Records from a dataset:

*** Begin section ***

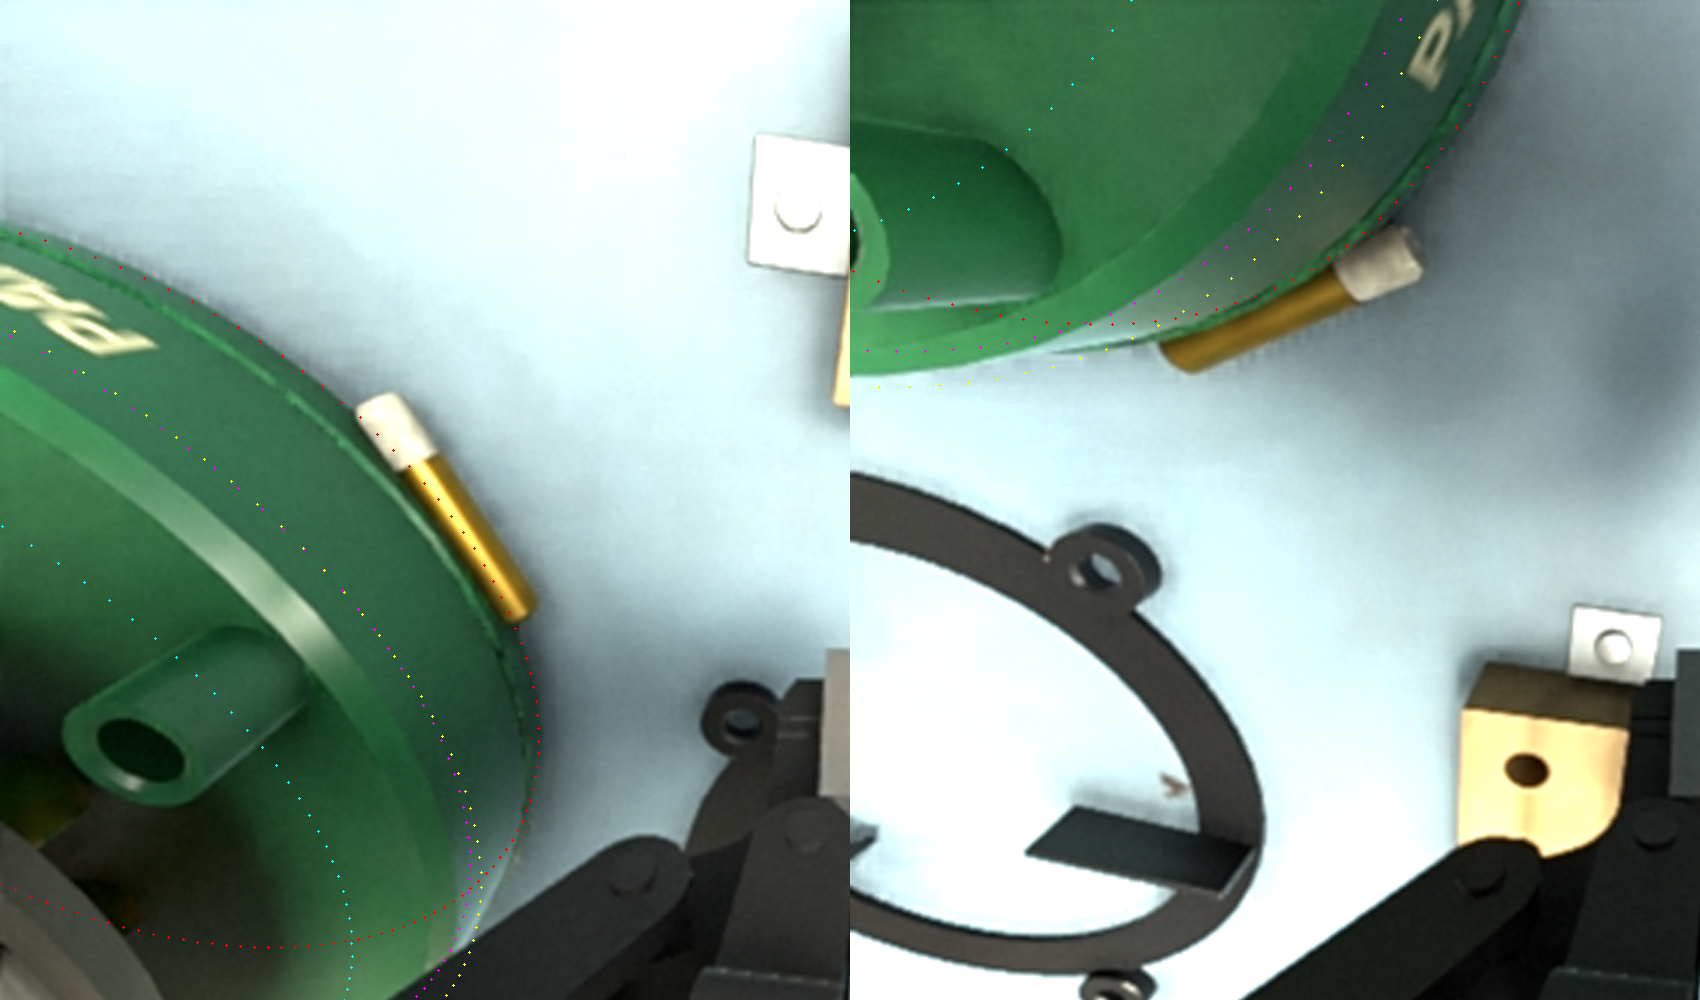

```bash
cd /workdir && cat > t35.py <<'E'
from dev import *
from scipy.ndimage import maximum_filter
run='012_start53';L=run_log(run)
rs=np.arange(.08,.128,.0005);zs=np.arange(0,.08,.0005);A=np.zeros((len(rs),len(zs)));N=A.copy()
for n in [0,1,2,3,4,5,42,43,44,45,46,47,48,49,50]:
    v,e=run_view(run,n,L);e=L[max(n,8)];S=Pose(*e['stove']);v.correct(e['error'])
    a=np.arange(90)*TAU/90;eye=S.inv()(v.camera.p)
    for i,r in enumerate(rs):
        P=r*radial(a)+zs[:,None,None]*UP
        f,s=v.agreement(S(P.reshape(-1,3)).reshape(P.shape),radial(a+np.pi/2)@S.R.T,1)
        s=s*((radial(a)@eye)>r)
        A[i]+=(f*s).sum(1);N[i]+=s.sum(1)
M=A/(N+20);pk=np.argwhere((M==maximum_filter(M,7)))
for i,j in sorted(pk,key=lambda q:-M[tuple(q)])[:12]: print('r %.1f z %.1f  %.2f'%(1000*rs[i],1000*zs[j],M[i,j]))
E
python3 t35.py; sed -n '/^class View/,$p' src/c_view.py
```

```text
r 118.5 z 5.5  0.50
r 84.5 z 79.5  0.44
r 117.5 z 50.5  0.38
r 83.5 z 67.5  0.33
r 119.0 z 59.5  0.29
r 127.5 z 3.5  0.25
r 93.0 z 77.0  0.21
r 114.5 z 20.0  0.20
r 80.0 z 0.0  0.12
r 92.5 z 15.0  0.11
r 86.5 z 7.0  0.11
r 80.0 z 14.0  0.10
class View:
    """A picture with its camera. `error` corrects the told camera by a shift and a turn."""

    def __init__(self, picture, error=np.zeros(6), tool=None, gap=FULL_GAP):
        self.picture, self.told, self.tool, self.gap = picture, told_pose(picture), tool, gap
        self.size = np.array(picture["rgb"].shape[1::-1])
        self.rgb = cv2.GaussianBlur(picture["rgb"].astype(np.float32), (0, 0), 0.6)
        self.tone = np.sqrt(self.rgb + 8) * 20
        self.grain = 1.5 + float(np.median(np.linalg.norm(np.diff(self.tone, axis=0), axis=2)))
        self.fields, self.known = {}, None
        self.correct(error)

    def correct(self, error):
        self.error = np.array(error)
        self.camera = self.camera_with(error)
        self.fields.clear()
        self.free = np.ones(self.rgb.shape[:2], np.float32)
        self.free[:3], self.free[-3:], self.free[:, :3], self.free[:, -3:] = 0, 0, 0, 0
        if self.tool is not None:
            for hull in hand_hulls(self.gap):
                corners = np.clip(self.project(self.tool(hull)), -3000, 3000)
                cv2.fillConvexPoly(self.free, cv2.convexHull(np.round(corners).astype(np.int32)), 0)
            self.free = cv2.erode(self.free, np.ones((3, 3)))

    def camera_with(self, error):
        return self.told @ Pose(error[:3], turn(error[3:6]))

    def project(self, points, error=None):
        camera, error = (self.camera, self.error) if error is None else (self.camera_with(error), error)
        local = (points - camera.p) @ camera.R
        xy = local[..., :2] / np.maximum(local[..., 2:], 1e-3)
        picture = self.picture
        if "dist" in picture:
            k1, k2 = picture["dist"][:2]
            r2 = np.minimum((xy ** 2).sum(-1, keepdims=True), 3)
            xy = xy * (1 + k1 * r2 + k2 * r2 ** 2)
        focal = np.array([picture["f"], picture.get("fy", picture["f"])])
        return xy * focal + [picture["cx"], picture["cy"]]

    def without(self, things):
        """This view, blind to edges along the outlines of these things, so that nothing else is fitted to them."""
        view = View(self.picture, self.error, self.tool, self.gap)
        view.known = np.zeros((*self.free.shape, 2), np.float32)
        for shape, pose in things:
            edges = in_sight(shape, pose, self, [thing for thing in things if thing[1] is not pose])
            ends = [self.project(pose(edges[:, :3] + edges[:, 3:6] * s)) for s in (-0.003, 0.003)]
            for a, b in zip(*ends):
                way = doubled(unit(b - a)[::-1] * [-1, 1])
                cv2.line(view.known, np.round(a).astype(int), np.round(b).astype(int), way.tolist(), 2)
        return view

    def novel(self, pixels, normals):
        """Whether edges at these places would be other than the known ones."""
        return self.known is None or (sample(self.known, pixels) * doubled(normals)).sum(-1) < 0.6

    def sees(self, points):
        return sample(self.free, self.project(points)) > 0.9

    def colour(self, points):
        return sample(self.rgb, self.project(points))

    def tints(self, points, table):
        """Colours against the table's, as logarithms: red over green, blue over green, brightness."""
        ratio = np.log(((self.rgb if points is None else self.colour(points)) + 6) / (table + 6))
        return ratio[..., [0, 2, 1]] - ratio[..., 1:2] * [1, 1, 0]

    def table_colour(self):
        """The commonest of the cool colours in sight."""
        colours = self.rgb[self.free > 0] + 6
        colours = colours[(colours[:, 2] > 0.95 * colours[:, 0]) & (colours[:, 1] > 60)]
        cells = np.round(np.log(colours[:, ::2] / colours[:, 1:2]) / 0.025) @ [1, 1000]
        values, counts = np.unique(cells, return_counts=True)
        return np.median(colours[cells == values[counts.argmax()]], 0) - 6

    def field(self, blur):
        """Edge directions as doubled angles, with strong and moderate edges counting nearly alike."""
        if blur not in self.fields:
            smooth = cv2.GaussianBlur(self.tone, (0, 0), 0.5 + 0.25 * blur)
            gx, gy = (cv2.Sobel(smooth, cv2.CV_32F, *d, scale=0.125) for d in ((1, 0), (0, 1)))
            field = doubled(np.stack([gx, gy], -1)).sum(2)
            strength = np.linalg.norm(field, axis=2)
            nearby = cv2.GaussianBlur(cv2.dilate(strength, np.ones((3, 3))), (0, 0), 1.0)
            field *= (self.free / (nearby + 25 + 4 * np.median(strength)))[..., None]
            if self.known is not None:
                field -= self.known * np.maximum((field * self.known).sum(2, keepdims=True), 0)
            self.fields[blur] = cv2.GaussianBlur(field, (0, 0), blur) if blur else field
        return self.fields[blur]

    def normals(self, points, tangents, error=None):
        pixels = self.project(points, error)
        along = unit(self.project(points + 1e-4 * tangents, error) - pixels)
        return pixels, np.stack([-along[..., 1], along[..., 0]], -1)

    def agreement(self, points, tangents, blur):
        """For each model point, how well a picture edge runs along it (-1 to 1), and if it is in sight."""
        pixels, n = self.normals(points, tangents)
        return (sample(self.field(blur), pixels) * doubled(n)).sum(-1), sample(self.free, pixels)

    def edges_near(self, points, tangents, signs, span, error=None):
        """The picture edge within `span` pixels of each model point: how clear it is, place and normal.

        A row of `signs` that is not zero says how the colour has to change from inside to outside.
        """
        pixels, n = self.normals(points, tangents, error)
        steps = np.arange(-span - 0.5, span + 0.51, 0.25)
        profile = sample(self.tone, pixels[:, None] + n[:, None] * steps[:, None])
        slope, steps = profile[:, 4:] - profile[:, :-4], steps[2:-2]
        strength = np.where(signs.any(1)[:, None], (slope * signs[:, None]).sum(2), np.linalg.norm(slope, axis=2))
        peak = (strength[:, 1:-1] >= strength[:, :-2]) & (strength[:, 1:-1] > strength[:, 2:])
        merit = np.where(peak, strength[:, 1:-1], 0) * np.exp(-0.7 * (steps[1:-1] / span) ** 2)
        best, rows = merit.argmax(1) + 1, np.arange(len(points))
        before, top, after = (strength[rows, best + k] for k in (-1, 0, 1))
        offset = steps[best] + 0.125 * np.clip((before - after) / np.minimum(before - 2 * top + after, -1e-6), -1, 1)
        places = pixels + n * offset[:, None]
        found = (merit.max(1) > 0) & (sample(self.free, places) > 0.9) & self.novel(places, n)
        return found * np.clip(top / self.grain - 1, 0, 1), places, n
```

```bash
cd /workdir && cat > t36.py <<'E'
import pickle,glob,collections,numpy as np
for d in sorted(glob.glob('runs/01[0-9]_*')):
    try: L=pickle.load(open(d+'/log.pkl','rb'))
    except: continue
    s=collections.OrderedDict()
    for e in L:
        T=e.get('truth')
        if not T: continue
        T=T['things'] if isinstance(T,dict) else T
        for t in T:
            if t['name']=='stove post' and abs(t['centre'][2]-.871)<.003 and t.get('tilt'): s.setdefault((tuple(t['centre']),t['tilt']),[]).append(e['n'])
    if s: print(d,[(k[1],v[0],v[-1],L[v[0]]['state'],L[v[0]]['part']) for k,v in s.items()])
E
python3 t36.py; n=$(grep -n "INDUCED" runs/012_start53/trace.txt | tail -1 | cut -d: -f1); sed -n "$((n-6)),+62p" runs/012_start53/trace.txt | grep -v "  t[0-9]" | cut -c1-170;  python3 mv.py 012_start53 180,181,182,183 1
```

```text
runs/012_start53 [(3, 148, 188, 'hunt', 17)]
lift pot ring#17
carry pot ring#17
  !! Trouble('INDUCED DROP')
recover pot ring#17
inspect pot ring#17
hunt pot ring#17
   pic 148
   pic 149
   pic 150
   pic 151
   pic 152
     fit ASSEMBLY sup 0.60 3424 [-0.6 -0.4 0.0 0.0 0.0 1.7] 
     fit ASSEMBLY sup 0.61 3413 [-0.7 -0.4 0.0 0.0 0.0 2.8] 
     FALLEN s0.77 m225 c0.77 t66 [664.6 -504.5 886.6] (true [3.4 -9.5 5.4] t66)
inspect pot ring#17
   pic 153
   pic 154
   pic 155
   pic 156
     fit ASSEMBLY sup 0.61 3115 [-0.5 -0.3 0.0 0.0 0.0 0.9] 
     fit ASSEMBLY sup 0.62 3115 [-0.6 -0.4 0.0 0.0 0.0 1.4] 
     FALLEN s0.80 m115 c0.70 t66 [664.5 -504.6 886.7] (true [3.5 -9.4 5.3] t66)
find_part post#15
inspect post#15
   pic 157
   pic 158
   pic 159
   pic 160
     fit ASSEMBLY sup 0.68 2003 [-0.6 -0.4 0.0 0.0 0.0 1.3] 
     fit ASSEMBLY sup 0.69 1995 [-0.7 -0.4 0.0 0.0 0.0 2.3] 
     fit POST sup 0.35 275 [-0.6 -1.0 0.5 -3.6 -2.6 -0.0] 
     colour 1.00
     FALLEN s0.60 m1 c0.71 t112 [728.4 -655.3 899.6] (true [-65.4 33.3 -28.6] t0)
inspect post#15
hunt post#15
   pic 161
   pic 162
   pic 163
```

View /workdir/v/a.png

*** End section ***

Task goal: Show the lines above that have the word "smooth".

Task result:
            smooth = cv2.GaussianBlur(self.tone, (0, 0), 0.5 + 0.25 * blur)
            gx, gy = (cv2.Sobel(smooth, cv2.CV_32F, *d, scale=0.125) for d in ((1, 0), (0, 1)))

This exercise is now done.